Adam Pankratz: UNDRIP is strangling Canada's economywants me to register before I can continue.... oh well...
The Edmonton-Ottawa memorandum of understanding will be meaningless if First Nations are given a veto, even in areas they don't legally control .
If there is one takeaway from the recent memorandum of understanding (MOU) between the federal and Alberta governments on a potential new oil pipeline to the West Coast, it’s that Canada needs to abandon the United Nations Declaration on the Rights of Indigenous Peoples (UNDRIP) and return to our own framework for reconciliation: Section 35 of the Constitution Act, 1982.
UNDRIP is proving to be a disaster. In British Columbia, we are seeing firsthand the extraordinarily deleterious effects of UNDRIP through its legislative application in the Declaration on the Rights of Indigenous Peoples Act, which B.C. passed in 2019. The act seeks to bring the province’s laws into conformity with the principles of UNDRIP, and the effects are already proving to be detrimental to the province — and to the cause of reconciliation.
Among the 46 articles of UNDRIP, certain ones are proving to have more immediate impacts than others. Article 26, for example, states that, “Indigenous peoples have the right to own, use, develop and control the lands, territories and resources that they possess by reason of traditional ownership or other traditional occupation or use.” That is to say, if an Indigenous group claims a territory, they own it and all its resources.
Yet the standard that the Supreme Court of Canada uses as its test for declarations of Aboriginal title is not this simple. In the Canadian context, the court has described Aboriginal title as, “The unique product of the historic relationship between the Crown and the Aboriginal group in question.” In British Columbia, the test is proof of exclusive occupancy as of 1846.
This results in declarations of Aboriginal title to a much smaller piece of land than the traditional or claimed territory. In the landmark Tsilhqotʼin Nation v British Columbia case, for example, the Supreme Court granted Aboriginal title to less than five per cent of the band’s traditional territory.
In August, a B.C. judge found that Aboriginal title is a “senior interest” to fee simple title, and that B.C.’s Land Title Act doesn’t necessarily protect private property from Aboriginal title claims.

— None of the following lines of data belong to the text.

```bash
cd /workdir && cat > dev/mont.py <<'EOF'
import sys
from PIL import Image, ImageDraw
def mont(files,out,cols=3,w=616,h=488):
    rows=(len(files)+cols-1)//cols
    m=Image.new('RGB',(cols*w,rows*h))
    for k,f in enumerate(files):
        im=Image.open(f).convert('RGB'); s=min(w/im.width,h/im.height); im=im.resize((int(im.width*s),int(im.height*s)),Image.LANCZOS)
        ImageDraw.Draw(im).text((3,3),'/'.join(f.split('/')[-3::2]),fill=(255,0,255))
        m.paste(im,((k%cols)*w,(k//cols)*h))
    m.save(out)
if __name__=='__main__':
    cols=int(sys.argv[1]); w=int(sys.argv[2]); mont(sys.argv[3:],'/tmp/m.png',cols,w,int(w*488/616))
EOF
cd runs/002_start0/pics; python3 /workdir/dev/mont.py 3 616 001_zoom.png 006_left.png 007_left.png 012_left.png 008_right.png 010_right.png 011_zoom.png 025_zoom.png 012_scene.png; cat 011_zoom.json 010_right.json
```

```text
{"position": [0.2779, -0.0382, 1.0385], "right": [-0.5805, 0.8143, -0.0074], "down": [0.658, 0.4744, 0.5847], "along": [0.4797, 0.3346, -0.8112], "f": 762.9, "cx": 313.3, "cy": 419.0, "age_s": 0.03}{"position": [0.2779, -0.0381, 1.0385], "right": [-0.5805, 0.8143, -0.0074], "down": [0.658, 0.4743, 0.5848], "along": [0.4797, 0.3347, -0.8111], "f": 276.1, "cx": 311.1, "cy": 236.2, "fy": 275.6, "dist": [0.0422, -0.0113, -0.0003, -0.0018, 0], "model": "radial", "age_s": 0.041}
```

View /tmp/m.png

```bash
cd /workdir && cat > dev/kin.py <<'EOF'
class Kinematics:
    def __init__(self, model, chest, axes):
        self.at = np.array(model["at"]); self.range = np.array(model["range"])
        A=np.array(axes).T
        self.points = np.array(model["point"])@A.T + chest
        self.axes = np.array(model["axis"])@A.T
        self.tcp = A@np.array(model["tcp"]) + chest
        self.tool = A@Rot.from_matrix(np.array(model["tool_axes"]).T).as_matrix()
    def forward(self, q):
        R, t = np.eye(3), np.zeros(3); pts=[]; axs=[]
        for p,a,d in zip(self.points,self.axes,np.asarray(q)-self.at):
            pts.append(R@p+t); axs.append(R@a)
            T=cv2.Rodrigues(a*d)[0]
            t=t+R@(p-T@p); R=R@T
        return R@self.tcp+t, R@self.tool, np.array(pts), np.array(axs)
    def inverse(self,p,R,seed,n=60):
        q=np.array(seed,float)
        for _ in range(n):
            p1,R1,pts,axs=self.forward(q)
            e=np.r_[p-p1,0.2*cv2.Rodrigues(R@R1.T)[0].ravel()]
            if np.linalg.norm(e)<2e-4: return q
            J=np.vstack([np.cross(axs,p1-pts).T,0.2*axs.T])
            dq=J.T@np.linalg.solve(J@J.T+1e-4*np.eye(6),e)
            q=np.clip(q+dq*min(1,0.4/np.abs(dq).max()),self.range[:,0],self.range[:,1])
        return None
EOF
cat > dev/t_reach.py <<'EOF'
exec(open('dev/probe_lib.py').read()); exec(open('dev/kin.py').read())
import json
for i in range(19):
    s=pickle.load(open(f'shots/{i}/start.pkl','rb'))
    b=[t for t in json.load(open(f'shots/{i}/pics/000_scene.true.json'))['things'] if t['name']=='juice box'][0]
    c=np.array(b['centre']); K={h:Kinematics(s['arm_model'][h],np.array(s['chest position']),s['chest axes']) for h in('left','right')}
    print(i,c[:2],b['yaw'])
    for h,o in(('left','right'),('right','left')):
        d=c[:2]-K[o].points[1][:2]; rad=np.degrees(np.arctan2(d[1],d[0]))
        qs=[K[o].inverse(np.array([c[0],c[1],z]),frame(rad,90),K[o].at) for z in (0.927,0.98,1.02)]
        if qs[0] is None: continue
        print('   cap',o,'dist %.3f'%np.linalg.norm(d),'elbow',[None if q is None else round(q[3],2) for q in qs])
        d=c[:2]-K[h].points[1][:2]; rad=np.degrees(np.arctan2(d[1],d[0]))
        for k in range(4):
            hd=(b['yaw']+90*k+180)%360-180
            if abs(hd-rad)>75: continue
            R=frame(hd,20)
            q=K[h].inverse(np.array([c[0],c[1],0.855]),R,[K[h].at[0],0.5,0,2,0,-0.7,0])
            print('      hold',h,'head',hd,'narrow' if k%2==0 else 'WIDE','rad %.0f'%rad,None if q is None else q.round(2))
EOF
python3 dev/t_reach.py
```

At a similar time, and clearly following the UNDRIP principles, the B.C. government signed an agreement, which acknowledged the Haida Nation’s Aboriginal title over all of Haida Gwaii.
Put those two events together and you now have a situation where private land owners on Haida Gwaii appear to own their land at the pleasure of the Haida, not by indefeasible title under the Land Title Act.
Another UNDRIP principle that is causing extreme confusion is Article 32.2, which states that, “States shall consult and co-operate in good faith with the Indigenous peoples concerned through their own representative institutions in order to obtain their free and informed consent prior to the approval of any project affecting
their lands or territories and other resources.”
This “free and informed consent” requirement goes much further than the Supreme Court’s “duty to consult” doctrine. It is impossible to see the confusion emanating from nearly everything the government does these days on large projects of national or economic importance and not recognize how UNDRIP is slowly sinking Canada’s economy as politicians speak of the necessity to get First Nations’ consent.
The Assembly of First Nations recently passed a resolution rejecting changes to the oil tanker ban as outlined in the MOU between Alberta and the federal government. B.C. Premier David Eby has also said that lifting the ban would endanger billions of dollars worth of projects that require the consent of First Nations in the area. This is quite clearly UNDRIP once again raising its veto head, which the B.C. NDP are happy to uphold.
A recent poll found that a majority of British Columbians are in favour of a pipeline to the coast. Yet UNDRIP, an aspirational document never intended to be law for Canada, is throttling the ability of Canada’s economy to expand. This can only hurt reconciliation, along with all the hard-working Canadians who are staring down a dismal fiscal outlook. It’s time for Canada to ditch UNDIRP and return to Sec. 35 of our own Constitution as the blueprint for reconciliation and economic prosperity.